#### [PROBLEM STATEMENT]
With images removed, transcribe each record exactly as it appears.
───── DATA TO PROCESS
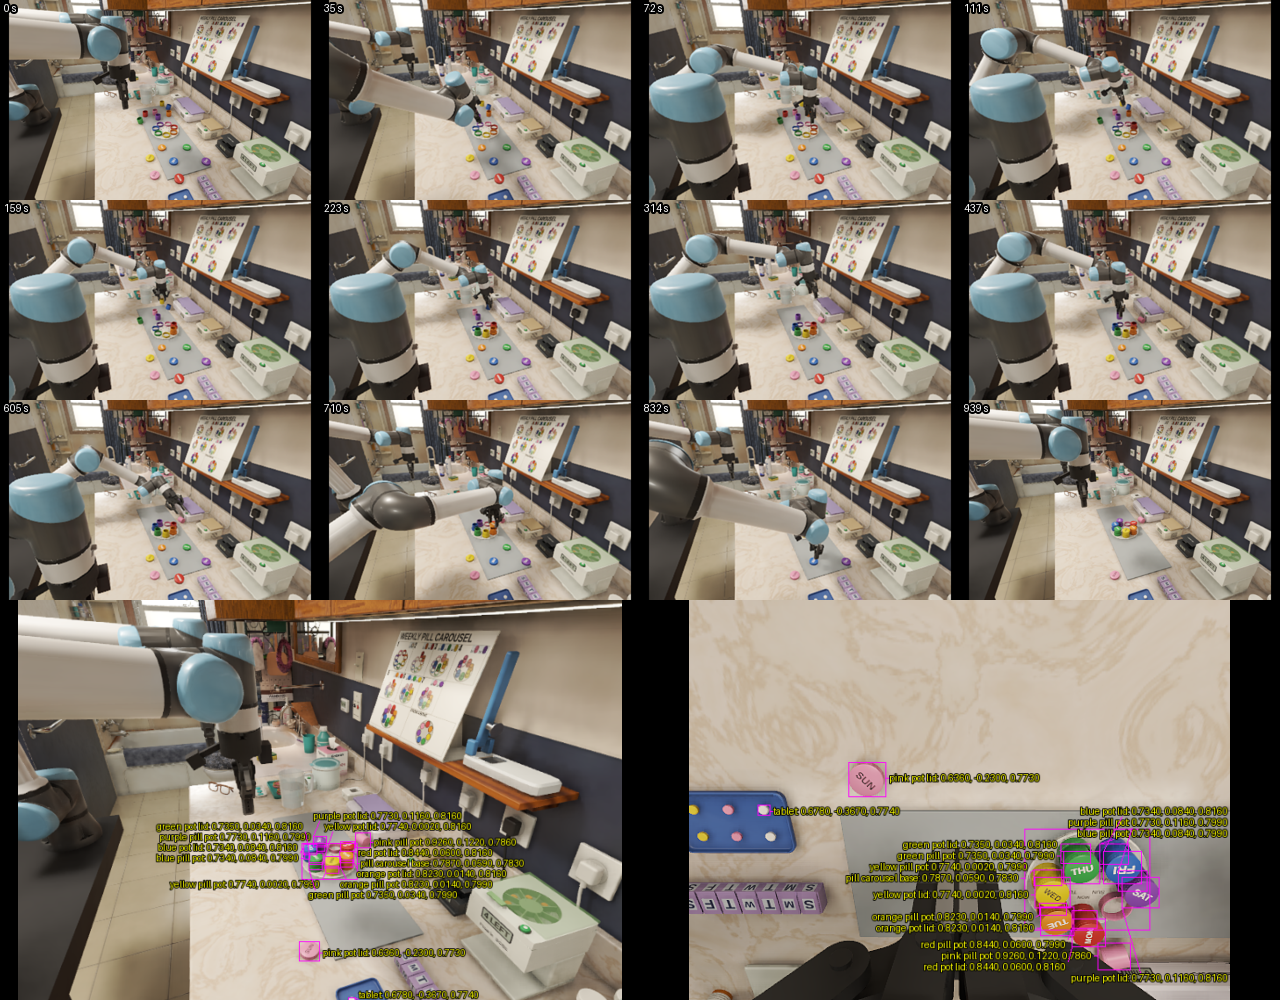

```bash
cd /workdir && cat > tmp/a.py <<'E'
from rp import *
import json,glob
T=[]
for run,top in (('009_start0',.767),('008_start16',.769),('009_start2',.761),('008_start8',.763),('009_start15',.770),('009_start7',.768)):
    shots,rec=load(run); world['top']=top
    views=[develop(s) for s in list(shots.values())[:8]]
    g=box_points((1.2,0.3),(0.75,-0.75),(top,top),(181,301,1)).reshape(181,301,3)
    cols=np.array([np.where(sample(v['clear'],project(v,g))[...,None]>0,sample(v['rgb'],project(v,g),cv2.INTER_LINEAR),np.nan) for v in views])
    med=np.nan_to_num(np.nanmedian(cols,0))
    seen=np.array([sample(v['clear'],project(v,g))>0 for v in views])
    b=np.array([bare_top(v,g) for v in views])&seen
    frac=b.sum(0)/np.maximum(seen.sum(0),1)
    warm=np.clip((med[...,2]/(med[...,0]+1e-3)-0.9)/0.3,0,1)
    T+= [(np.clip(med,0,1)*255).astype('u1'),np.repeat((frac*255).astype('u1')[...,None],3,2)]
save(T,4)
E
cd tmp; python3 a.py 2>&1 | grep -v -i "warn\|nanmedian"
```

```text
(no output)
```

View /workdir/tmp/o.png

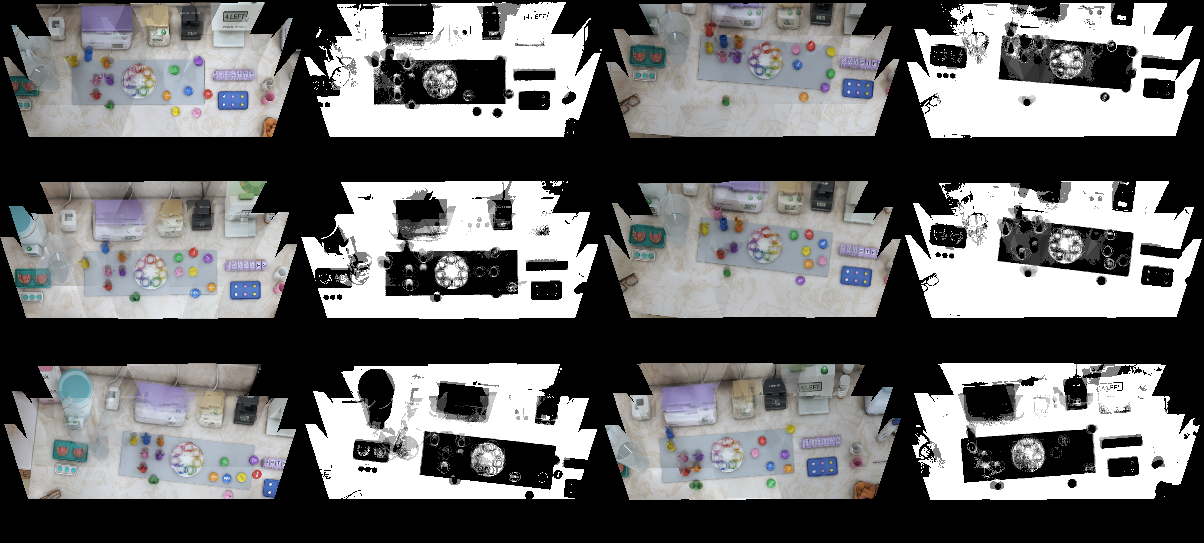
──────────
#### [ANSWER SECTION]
```bash
cd /workdir && cat > tmp/a.py <<'E'
from rp import *
import json,glob
T=[]
for run,top in (('009_start0',.767),('008_start16',.769),('009_start2',.761),('008_start8',.763),('009_start15',.770),('009_start7',.768)):
    shots,rec=load(run); world['top']=top
    views=[develop(s) for s in list(shots.values())[:8]]
    g=box_points((1.2,0.3),(0.75,-0.75),(top,top),(181,301,1)).reshape(181,301,3)
    cols=np.array([np.where(sample(v['clear'],project(v,g))[...,None]>0,sample(v['rgb'],project(v,g),cv2.INTER_LINEAR),np.nan) for v in views])
    med=np.nan_to_num(np.nanmedian(cols,0))
    seen=np.array([sample(v['clear'],project(v,g))>0 for v in views])
    b=np.array([bare_top(v,g) for v in views])&seen
    frac=b.sum(0)/np.maximum(seen.sum(0),1)
    warm=np.clip((med[...,2]/(med[...,0]+1e-3)-0.9)/0.3,0,1)
    T+= [(np.clip(med,0,1)*255).astype('u1'),np.repeat((frac*255).astype('u1')[...,None],3,2)]
save(T,4)
E
cd tmp; python3 a.py 2>&1 | grep -v -i "warn\|nanmedian"
```

```text
(no output)
```

View /workdir/tmp/o.png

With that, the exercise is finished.